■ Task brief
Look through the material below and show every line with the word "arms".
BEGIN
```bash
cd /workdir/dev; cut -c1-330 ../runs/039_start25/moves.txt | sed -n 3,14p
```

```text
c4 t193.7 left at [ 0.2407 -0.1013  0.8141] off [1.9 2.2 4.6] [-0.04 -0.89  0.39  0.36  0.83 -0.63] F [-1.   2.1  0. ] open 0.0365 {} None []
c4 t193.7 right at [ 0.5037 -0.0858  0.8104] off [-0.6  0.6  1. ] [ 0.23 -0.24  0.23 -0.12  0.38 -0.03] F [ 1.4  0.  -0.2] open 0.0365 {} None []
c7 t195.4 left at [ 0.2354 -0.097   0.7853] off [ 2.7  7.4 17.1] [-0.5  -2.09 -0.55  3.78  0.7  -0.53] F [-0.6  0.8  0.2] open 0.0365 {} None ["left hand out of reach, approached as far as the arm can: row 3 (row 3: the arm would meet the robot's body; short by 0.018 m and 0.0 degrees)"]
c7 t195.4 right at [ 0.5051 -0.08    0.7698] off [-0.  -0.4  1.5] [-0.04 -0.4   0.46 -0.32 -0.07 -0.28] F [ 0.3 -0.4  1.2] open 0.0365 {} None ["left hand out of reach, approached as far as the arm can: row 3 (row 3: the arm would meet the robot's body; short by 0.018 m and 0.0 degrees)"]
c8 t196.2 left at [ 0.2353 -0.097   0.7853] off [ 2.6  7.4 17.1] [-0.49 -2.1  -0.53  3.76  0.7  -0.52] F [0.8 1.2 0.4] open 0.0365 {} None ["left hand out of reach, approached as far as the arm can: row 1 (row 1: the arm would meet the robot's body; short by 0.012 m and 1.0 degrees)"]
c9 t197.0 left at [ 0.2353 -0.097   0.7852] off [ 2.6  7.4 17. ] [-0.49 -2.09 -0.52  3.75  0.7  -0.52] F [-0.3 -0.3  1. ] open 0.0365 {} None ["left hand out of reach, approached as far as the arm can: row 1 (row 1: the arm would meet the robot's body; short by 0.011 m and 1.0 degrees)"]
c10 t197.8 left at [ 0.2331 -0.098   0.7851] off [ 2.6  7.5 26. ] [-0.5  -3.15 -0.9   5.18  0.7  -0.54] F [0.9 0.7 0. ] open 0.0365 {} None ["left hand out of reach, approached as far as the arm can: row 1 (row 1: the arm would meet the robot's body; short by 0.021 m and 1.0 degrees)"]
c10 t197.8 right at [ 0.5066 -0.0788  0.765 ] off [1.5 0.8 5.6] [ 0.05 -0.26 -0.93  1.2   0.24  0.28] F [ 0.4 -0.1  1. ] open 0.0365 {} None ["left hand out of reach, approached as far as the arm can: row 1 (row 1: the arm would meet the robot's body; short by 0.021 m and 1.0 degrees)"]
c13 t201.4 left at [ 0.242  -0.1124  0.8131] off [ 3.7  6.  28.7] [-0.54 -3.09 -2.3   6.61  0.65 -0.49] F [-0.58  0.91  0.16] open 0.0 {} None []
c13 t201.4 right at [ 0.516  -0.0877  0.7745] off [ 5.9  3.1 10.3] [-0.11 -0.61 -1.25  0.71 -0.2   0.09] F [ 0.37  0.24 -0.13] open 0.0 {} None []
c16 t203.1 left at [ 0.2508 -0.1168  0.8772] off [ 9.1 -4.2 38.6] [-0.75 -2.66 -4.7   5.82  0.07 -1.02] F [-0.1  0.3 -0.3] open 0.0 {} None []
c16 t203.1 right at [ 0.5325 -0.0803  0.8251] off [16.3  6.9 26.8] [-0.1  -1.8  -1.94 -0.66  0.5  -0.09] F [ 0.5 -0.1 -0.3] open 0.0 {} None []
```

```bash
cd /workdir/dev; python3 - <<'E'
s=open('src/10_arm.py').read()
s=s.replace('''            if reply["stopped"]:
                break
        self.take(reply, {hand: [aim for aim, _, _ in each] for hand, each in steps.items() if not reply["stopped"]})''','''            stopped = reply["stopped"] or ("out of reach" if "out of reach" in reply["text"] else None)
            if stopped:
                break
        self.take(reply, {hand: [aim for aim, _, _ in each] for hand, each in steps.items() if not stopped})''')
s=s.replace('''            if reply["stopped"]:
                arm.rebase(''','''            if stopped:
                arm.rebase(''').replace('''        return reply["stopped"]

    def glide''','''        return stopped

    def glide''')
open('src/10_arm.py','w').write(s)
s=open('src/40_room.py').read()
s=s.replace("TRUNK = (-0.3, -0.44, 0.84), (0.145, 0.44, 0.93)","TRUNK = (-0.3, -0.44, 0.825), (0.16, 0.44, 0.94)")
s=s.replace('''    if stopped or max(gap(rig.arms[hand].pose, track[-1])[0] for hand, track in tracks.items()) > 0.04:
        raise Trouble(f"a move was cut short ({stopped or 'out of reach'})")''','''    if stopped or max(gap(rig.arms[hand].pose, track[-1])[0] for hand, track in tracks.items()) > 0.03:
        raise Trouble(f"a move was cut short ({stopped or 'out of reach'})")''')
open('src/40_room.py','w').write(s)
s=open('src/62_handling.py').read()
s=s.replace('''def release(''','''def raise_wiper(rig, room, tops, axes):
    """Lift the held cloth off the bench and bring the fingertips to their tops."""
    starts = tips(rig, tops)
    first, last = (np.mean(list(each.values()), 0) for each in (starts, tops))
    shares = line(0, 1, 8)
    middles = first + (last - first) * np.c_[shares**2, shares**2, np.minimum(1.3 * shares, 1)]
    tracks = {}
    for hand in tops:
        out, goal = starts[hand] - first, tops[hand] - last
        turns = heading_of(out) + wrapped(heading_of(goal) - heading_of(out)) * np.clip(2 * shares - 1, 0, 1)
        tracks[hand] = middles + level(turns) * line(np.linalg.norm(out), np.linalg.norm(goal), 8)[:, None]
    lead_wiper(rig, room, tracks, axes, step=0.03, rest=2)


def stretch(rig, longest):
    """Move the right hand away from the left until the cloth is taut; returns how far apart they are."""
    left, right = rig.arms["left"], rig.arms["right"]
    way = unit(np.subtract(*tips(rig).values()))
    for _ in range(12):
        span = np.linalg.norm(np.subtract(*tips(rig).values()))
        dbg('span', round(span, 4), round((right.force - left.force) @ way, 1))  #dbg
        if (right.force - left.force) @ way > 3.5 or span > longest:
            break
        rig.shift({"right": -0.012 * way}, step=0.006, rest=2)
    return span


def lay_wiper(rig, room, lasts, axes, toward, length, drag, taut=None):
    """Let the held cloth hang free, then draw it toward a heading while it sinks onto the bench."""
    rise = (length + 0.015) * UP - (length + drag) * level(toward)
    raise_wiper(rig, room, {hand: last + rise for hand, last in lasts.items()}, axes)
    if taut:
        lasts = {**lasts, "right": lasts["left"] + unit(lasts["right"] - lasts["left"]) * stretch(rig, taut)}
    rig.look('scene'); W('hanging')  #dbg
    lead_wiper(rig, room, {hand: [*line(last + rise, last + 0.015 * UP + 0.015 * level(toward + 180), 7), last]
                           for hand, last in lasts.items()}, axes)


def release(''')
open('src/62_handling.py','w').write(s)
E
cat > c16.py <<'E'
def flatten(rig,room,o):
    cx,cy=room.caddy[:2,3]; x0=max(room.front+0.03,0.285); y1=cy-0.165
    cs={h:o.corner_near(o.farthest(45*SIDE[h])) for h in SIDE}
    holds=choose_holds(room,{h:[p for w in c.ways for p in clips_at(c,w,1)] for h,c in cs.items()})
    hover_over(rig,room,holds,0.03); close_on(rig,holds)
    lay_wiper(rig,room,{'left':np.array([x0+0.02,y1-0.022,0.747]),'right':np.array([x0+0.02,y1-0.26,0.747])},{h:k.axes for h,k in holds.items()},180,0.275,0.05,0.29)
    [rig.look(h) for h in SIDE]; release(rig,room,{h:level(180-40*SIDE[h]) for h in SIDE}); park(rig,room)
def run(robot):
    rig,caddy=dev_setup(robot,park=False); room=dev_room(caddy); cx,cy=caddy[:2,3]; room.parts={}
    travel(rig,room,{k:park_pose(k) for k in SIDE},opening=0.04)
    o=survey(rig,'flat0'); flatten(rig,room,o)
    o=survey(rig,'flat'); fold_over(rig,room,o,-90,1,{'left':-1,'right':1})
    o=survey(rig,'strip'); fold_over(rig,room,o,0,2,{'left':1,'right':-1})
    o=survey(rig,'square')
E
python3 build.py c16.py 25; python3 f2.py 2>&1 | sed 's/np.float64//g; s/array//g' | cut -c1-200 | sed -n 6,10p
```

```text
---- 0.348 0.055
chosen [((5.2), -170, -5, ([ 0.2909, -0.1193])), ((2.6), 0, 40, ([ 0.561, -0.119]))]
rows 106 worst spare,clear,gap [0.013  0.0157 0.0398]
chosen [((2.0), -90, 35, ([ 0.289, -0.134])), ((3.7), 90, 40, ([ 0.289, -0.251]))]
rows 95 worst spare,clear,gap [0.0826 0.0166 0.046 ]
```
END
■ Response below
s=s.replace('''    if stopped or max(gap(rig.arms[hand].pose, track[-1])[0] for hand, track in tracks.items()) > 0.04:
        raise Trouble(f"a move was cut short ({stopped or 'out of reach'})")''','''    if stopped or max(gap(rig.arms[hand].pose, track[-1])[0] for hand, track in tracks.items()) > 0.03:
    left, right = rig.arms["left"], rig.arms["right"]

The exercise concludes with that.